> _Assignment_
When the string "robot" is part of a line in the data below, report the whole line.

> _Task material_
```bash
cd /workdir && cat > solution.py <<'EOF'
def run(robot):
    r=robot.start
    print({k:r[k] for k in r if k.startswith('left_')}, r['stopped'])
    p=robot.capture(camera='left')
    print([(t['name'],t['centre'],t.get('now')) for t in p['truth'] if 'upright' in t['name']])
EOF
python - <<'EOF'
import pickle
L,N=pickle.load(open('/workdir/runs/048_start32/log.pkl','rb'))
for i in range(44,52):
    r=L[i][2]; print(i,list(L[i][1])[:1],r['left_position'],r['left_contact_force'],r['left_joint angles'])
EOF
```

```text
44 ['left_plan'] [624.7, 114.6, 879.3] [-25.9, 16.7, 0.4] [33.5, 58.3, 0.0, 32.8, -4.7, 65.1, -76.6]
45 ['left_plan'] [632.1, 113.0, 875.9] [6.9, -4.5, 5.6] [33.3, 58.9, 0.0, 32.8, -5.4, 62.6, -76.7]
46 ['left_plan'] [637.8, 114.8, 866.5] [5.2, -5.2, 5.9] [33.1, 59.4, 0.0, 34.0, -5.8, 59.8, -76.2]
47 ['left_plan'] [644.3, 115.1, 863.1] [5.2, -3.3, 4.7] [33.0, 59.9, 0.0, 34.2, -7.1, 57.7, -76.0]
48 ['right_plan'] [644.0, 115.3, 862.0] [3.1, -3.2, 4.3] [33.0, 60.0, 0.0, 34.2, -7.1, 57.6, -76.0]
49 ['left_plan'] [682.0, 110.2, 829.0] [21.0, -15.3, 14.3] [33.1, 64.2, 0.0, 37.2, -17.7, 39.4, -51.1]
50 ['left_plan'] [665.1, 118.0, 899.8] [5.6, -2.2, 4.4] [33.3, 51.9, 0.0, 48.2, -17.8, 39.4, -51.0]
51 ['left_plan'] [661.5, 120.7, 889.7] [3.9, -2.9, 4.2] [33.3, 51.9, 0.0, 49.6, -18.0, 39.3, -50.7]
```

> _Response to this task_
def run(robot):
    r=robot.start
    p=robot.capture(camera='left')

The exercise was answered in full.